Anyway, the first part of this morning's dream was fun: attending a Handel opera, David Daniels playing Hercules (which opera was this? Perhaps Ercole sul Termodonte, or Hercules Among the Dinosaurs, Vivaldi score based on an old Steve Reeves script), and I had a complimentary press seat, and all was hunky-dory, except that they kept pausing the performance to reconfigure the bleacher seating, and the audience would patiently move around, and each time they did it, my seat was harder and harder to find, and I felt conspicuous, as if it were my fault that the performance was being delayed, and there was no sign of Mr. D!

But then I found myself in a lab with my beloved Dr. Ellen Gold, my oncologist, who cured me of lymphoma way back when (1997), who was doing some sort of routine exam, and I was fixating rather on her hair, as black as I remembered it but far longer and more exotic seeming (I've been reading too much poetic Orhan Pamuk fiction, eh?) , with spangly colors in it like a peacock's tail, and all this (perhaps she had removed it while she went to do some tests) in a blasé frame of mind until she returned with something or other, some removable body part, or some petri dish, or some X-ray, and said, "This isn't good."

She sounded so calm that I did not fluster. I asked, "Not good as in ... how?" And she said, glumly, "Very not good." I said, "It's back?" and she replied, "Yes, it's back." And we both knew, on the instant, that chemo would not work this time, that the cancer would kill me this time, that I had rolled the dice (or played the hand) and lost big-time. Did I still have time to visit St. Petersburg? Palermo? Isfahan? Havana? Did I still have time to get to 500 operas? (I'm up to 484.) Did I still have time to finish writing a book? Did I -- ?
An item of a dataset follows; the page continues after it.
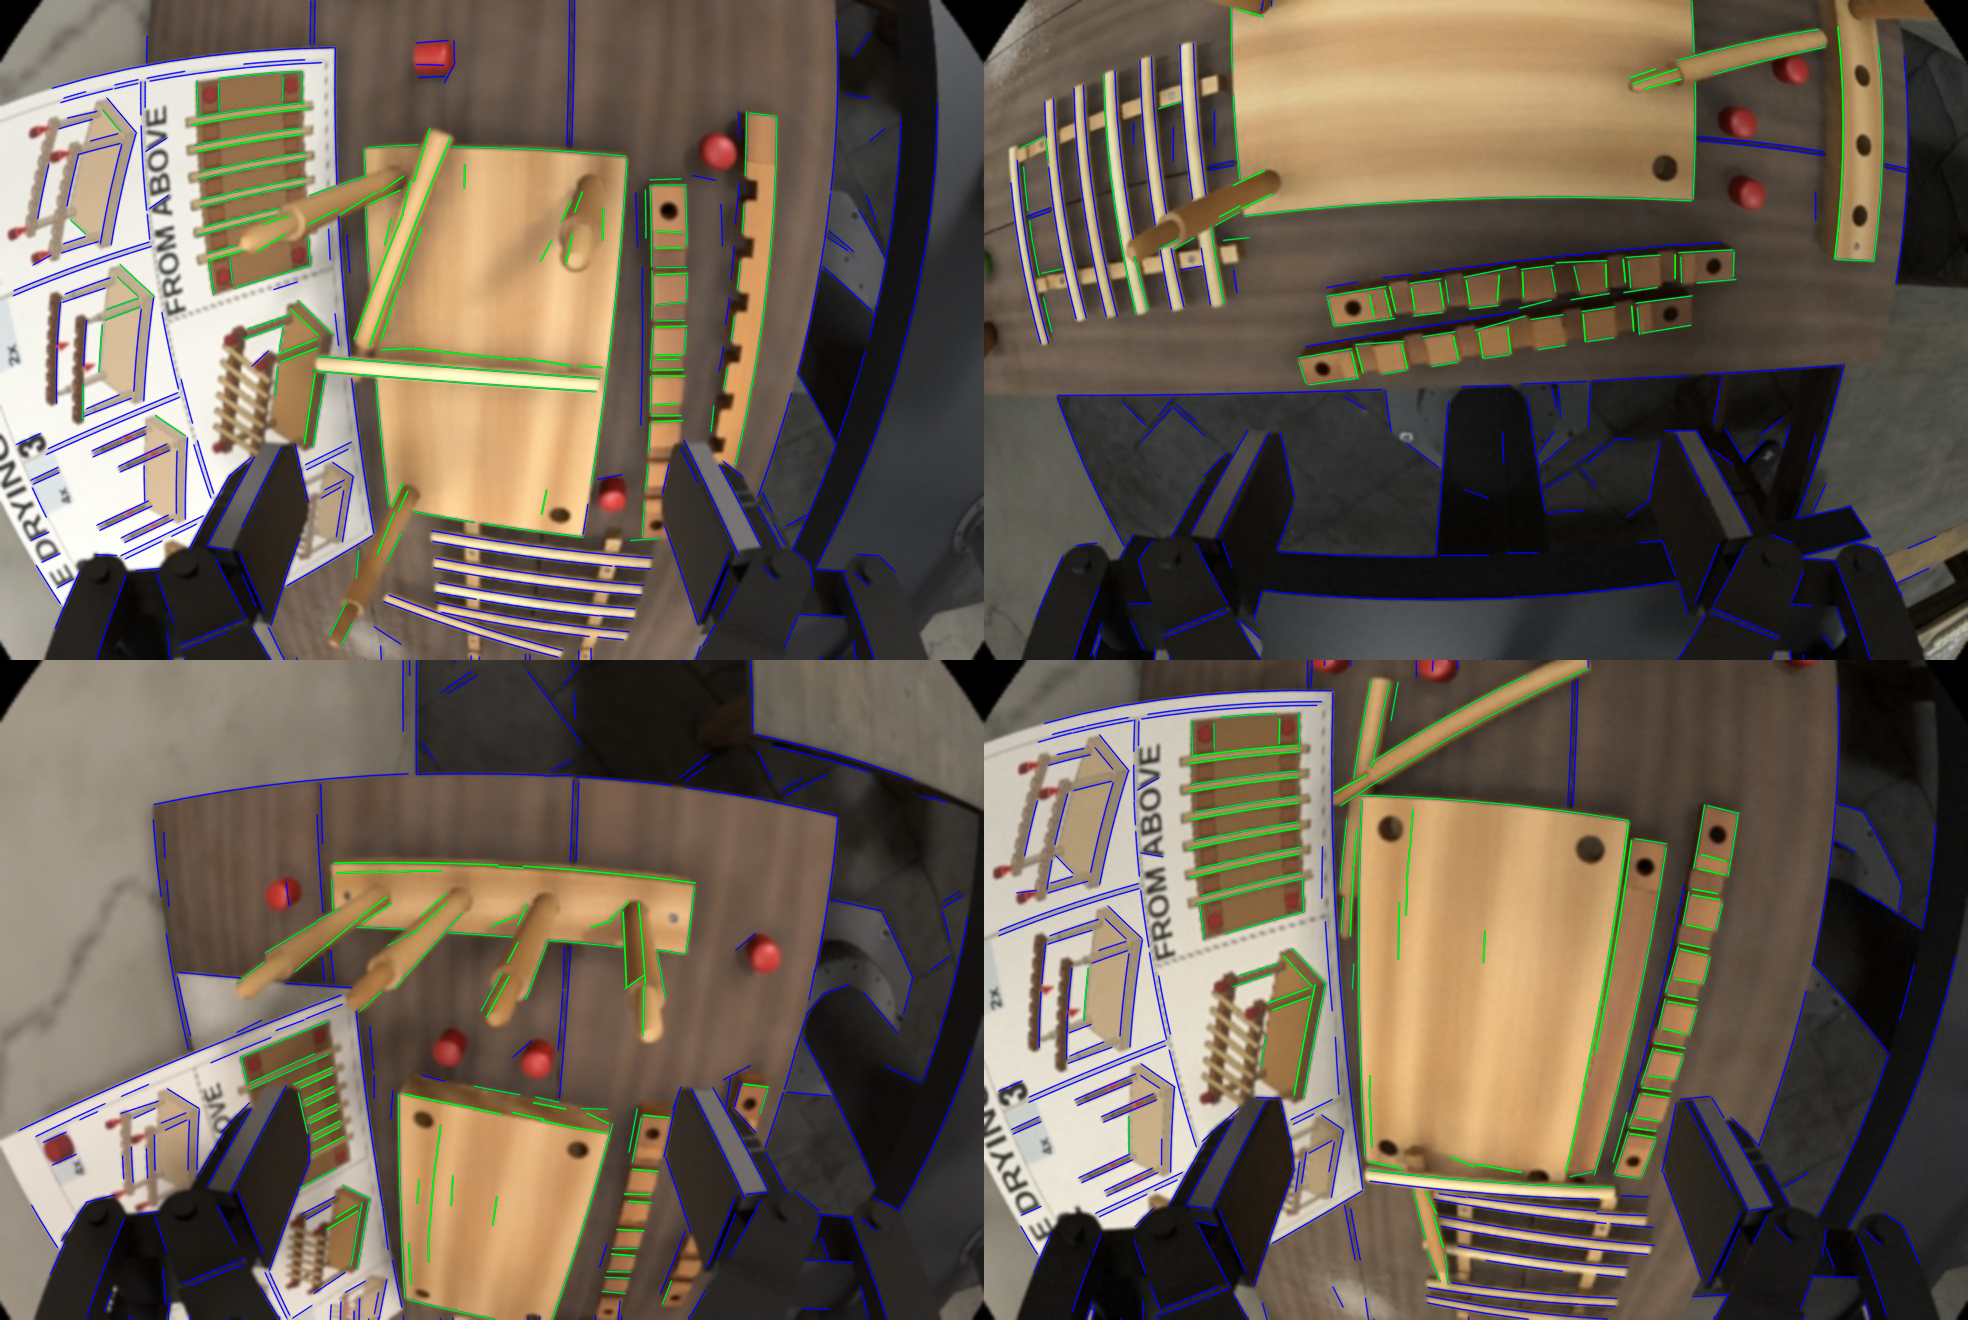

"I don't know," she said. She sounded hopeless, as despairing as I felt. I certainly didn't blame her. If anything I felt lousy about letting her down. E muoio disperato.... No doubt that will come in time. But not yet. We were examining the bloody sample, whatever it was. It didn't look good. Even I could see that. Too depressed to ask for a second opinion, I took the easy way out - I woke up.

This would depress me but I'm too busy with various jobs to give it a thought. And Chris wants to haul me to Film Forum for a Joan Crawford film noir.